Only one-quarter of balding respondents pursued treatment for their hair loss, and the majority (69%) agreed that hair loss had no impact on their love lives. Many LGBTQ+ individuals said that balding impacted theirs positively, although straight men were less likely to say the same. The youngest respondents seemed the least concerned about balding (Gen Z largely looked forward to feeling more attractive and confident because of going bald), and most men overall said that being called “bald” didn’t bother them at all (63%).
Talking About Baldness
Although bald respondents generally agreed they were unbothered by being referred to as such, there were some important nuances to this type of name-calling. In the last part of the study, Innerbody Research asked respondents to share their opinions on the act of calling and being called bald, 51% believe calling someone bald should be considered sexual harassment.
Balding might not be as bad as men expect it to be and the good news is that nowadays there are many solutions available for hair growth or replacement.

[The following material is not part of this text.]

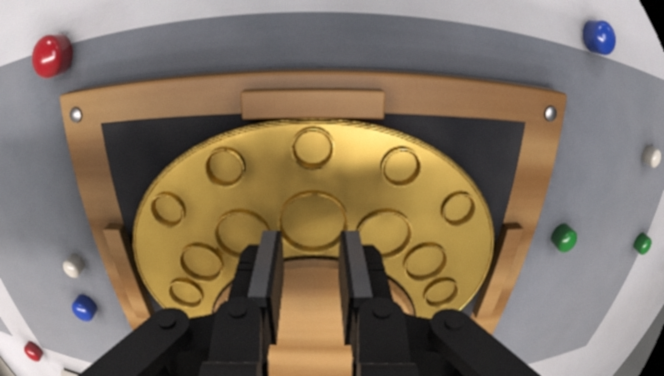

But despite the many positive perceptions of losing hair, most respondents didn’t want people calling them bald. This behavior may lead people to seek medical solutions when they might not have otherwise, and many even equate it with sexual harassment.
At the end of the day, all types of shapes, sizes, hairlines, and hair solutions deserve love and respect.
#MNHD Editorial Staff
Innerbody Research surveyed 1,100 individuals about their perceptions surrounding male-pattern balding. Respondents ranged in age from 18 to 76. By gender, 73% were male, and 27% were female. Out of the male respondents, 10% self-identified as bald or balding. As for sexual orientation, 69% identified as straight, and 31% identified as LGBTQ. By generation, respondents were 16% Gen Z, 56% Millennials, 20% Gen X, and 8% baby boomers. However, they didn’t include baby boomer responses in the data report due to insufficient sample size.
The sample size contained a margin of error of +/-3% with a 95% confidence level. To help ensure accurate data, they required all respondents to identify and correctly answer a decoyed attention check question. Survey data has certain limitations related to self-reporting. These limitations include telescoping, exaggeration, and selective memory.